= Labour Market Impact Assessment =

Permit needed by some Canadian employers

A Labour Market Impact Assessment (étude d’impact sur le marché du travail, LMIA) is a document that an employer in Canada may need to receive prior to hiring a foreign worker.

The LMIA system has been associated in some reports with cases of fraud and job offer scams targeting temporary foreign workers, where individuals are misled into paying fees in exchange for promised employment or work permits.

== Background ==
When a Canadian employer is seeking to hire a foreign worker, it must first be determined if an LMIA is needed or if the position is LMIA-exempt before applying for a work permit. A work permit allows a foreign worker to legally work in Canada and is granted by Immigration, Refugees and Citizenship Canada if applying online or in paper, or by Canada Border Services Agency if applying in person at a port of entry. If the position that the employer is hiring the foreign worker for requires an LMIA, it must be confirmed before a Canadian employer can hire a temporary foreign worker in Canada. A positive LMIA, sometimes called a confirmation letter, indicates that there is a need for the temporary foreign worker and that no Canadians or permanent residents of Canada are available to do the job. To obtain an LMIA, an employer must send an application to the Temporary Foreign Worker Program administered by Employment and Social Development Canada.
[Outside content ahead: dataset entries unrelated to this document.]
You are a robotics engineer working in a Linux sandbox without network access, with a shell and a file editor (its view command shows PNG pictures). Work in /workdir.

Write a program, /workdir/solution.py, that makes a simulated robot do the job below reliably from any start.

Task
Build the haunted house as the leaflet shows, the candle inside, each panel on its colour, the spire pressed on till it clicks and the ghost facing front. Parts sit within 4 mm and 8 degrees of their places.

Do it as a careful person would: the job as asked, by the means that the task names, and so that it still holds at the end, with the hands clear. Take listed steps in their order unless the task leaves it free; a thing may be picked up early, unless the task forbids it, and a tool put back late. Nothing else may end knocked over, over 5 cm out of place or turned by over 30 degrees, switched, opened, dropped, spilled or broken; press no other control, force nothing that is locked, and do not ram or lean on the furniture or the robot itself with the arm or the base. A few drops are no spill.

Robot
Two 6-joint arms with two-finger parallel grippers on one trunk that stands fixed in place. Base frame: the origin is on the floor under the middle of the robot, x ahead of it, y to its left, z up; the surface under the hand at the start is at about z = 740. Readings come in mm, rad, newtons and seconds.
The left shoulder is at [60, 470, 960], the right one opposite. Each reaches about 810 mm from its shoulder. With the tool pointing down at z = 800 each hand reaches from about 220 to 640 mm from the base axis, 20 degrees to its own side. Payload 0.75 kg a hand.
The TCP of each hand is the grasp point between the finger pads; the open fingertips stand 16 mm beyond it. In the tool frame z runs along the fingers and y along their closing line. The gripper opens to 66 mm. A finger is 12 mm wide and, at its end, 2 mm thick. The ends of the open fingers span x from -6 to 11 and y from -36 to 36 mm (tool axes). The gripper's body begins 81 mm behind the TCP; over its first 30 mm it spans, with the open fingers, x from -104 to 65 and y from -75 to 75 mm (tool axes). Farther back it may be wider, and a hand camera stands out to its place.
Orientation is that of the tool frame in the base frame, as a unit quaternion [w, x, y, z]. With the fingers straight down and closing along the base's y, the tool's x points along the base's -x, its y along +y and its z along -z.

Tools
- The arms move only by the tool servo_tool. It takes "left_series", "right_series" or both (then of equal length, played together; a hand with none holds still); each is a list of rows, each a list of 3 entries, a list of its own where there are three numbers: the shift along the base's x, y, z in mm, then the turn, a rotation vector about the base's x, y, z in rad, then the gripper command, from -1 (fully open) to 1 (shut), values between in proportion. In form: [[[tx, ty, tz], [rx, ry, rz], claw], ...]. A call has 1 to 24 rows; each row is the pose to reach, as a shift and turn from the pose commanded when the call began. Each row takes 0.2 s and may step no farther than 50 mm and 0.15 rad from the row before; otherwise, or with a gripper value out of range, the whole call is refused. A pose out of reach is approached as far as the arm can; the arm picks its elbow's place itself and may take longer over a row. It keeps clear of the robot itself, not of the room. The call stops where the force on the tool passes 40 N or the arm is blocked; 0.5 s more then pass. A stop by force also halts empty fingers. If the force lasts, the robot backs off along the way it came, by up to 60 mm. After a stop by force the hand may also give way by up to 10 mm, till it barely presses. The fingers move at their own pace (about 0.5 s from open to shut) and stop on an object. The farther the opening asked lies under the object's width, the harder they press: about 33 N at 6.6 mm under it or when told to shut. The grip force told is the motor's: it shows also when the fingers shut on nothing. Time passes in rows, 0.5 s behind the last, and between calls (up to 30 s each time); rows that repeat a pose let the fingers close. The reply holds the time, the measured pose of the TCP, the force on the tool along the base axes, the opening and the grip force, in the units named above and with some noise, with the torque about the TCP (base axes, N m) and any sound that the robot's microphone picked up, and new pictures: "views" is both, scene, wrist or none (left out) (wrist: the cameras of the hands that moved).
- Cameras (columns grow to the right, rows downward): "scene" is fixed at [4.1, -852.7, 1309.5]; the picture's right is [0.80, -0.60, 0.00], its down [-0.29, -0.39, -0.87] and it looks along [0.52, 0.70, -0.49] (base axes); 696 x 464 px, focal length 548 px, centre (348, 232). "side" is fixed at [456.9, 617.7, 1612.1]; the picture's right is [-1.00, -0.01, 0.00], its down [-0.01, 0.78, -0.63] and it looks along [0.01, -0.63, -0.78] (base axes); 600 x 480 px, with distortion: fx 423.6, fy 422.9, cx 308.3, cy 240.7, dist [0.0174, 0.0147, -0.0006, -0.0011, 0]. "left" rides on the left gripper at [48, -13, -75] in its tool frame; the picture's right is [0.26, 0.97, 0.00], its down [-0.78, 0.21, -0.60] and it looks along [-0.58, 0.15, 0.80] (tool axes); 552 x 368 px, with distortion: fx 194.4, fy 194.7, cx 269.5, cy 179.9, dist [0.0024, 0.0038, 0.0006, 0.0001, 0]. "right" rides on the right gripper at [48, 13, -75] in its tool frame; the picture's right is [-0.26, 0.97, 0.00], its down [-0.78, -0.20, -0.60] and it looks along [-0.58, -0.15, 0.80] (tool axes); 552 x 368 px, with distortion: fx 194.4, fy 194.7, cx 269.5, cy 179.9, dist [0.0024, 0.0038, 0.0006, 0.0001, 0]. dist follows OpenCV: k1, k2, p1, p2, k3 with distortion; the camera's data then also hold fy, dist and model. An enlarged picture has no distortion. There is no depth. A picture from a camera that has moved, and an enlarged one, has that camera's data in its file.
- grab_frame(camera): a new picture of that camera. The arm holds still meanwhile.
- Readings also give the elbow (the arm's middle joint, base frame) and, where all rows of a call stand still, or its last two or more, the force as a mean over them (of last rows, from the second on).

There are some exceptions which allow a Canadian employer to hire a foreign worker and for the foreign worker to be issued a work permit without an LMIA confirmation. There is a list of LMIA-exempt jobs and their corresponding exemption codes provided by the Government of Canada.

== History ==
With the COVID-19 pandemic and the resulting high unemployment rate in Canada, Service Canada has delayed the processing of certain types of LMIA applications. As of August 2020, there is an indication that the Owner Operator category of LMIA processing has resumed. On April 1, 2021, Service Canada removed the Owner Operator advertising variation and the alternative approach for a business owner now requires an advertising period and can be successfully navigated as a Self-Employed LMIA.

Historically, the program has been widely abused and has fostered a thriving underground market that exploits the desperation of temporary foreign workers due to weak auditing and vetting mechanisms. Despite laws prohibiting the sale of jobs or LMIA documents, many employers profit by working with fraudulent recruiters, lawyers, or consultants who take advantage of workers’ limited knowledge and options. Once in Canada, many of these workers are often forced into exploitative labour conditions resembling modern slavery. Employers may withhold wages, threaten deportation, or demand additional payments to maintain sponsorship. This pattern of manipulation has turned Canada’s foreign worker programs into profit-driven systems built on human vulnerability.